Basically, when moving gives you a performance gain, there should be also a move constructor. The same holds for functions in which you'd otherwise needed an expensive copy.

In your example, where you return a reference to a char, it is however not advisable to also set up a function which returns an rvalue reference. Rather, return by value and rely on the compiler's ability to apply RVO (see e.g. here)

•Is there a similar trick to share the implementations for the const T& and T&& overloads?

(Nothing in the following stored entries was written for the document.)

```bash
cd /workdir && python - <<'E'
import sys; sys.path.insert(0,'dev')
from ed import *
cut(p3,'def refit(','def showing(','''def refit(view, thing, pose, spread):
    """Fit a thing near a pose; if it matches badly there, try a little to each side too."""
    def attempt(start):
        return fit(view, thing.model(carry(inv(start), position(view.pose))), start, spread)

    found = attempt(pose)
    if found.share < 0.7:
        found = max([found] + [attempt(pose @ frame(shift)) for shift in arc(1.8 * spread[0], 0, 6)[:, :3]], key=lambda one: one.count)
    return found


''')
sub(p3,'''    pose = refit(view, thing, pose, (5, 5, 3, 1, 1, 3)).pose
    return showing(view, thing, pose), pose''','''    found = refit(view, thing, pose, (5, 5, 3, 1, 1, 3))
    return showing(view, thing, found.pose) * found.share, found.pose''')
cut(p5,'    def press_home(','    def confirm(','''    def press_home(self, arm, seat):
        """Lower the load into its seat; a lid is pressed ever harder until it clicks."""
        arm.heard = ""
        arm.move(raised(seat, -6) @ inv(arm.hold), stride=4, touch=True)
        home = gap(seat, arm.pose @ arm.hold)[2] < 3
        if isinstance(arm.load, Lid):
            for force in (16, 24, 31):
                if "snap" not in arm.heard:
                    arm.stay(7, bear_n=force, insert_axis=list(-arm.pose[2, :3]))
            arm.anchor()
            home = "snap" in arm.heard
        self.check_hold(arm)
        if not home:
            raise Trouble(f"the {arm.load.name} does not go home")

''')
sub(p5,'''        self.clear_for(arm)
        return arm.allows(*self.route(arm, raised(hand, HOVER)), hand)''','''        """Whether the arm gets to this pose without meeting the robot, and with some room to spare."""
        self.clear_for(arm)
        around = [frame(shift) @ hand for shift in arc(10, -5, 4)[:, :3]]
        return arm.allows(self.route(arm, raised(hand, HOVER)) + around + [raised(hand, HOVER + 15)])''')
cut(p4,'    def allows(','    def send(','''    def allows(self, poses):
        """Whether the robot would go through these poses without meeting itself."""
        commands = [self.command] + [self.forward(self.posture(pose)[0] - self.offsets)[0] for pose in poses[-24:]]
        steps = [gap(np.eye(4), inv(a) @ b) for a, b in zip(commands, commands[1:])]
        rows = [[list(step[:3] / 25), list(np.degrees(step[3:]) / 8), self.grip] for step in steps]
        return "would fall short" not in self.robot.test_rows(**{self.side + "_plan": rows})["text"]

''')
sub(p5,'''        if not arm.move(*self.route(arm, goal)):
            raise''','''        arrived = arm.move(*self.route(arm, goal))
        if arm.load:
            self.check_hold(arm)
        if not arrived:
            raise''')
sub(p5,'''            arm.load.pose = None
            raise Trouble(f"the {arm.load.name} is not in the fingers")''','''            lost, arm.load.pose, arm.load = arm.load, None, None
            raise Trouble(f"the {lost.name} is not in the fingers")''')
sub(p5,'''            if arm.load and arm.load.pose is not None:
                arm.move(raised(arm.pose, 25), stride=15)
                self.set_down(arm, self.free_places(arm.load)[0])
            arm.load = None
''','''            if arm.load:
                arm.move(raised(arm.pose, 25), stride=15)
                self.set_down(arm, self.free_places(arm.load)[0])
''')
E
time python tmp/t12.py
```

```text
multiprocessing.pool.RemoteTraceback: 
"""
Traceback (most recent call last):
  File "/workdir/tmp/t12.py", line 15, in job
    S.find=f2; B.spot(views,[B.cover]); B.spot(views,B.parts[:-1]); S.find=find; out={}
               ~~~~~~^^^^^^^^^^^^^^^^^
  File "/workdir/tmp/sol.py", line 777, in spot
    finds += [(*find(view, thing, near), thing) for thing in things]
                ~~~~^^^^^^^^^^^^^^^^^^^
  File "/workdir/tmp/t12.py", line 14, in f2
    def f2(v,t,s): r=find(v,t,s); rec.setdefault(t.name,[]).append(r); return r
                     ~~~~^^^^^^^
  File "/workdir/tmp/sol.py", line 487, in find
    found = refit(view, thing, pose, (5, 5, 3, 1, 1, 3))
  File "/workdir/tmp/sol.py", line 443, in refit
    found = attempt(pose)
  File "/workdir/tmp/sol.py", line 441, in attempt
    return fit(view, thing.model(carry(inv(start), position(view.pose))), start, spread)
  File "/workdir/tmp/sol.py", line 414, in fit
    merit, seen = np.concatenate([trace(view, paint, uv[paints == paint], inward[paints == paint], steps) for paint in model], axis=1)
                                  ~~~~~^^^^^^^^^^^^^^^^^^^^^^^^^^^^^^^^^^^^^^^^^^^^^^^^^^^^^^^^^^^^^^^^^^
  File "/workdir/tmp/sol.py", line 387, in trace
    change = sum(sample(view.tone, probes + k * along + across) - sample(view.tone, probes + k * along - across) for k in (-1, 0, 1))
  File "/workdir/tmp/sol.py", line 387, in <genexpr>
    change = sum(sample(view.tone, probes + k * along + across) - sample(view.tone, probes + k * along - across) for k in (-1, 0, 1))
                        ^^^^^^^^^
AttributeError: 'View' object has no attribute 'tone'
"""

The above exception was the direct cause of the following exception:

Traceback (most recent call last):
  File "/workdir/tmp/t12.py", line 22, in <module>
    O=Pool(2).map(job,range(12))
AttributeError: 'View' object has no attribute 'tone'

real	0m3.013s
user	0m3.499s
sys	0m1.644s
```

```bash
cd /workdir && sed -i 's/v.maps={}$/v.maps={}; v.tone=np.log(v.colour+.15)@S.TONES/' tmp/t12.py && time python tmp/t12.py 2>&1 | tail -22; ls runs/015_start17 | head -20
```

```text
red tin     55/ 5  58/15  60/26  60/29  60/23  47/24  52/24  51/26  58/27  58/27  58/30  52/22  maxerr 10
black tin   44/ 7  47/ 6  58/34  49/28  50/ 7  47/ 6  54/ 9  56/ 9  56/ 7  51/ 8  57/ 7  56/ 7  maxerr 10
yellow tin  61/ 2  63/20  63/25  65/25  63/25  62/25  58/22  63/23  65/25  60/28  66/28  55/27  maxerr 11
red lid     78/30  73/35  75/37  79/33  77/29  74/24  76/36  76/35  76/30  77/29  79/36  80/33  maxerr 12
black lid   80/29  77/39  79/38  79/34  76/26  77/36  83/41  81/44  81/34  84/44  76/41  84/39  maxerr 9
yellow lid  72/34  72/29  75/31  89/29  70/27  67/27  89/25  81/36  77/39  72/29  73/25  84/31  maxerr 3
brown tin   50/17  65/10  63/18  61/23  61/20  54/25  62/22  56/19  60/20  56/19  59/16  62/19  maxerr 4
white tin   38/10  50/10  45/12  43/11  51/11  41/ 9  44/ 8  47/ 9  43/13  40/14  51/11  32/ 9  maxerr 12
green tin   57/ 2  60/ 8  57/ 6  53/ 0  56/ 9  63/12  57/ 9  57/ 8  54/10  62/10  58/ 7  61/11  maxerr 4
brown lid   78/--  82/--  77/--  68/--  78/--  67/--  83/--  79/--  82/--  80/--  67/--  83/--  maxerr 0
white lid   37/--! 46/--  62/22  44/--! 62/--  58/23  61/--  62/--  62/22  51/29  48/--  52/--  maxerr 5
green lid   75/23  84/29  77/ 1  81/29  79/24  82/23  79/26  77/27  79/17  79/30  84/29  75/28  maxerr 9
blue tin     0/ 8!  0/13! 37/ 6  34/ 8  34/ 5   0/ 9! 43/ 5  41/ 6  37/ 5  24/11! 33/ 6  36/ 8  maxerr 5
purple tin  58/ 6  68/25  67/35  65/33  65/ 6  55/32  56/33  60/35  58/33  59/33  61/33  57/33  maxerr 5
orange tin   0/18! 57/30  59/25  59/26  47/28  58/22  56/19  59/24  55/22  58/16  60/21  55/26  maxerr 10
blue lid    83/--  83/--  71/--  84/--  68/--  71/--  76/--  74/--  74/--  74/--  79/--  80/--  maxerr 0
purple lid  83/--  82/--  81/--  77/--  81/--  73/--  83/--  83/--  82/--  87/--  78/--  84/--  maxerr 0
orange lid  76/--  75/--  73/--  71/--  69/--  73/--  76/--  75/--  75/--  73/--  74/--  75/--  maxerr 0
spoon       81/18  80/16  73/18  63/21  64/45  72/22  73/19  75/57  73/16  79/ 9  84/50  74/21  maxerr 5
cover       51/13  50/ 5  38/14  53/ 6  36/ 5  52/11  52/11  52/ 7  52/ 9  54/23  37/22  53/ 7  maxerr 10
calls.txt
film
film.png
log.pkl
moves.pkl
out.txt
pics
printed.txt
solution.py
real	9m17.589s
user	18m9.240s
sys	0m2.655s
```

I often found it useful to set up a constructor or function using a universal reference (I'm lazy), i.e. something like

struct MyClass
{
    template<typename T /*, here possibly use SFINAE to allow only for certain types */>
    MyClass(T&& _t) : t(std::forward<T>(_t)) {}
private:
    SomeType t;
};

EDIT: Regarding your update: if you have an expensive copy of Widget in your function f, it is adviceable also to provide an overload taking a Widget&&.

Gadget f(Widget const& w)
{
    Widget temp = w;  //expensive copy
}
Gadget f(Widget&& w)
{
    Widget temp = std::move(w);  //move
}

You could combine both function using a function template like this

template<typename WidgetType
       // possibly drop that SFINAE stuff
       // (as it is already checked in the first assignment)
       , typename std::enable_if<std::is_convertible<std::remove_reference_t<WidgetType>, Widget>::value> >
Gadget(WidgetType&& w)
{
    Widget temp = std::forward<WidgetType>(w);
    //or
    std::remove_reference_t<WidgetType> temp2 = std::forward<WidgetType>(w);
}

... I didn't say it's nicer ;-).

EDIT 2: See also this thread, which addresses your question much more thouroughly.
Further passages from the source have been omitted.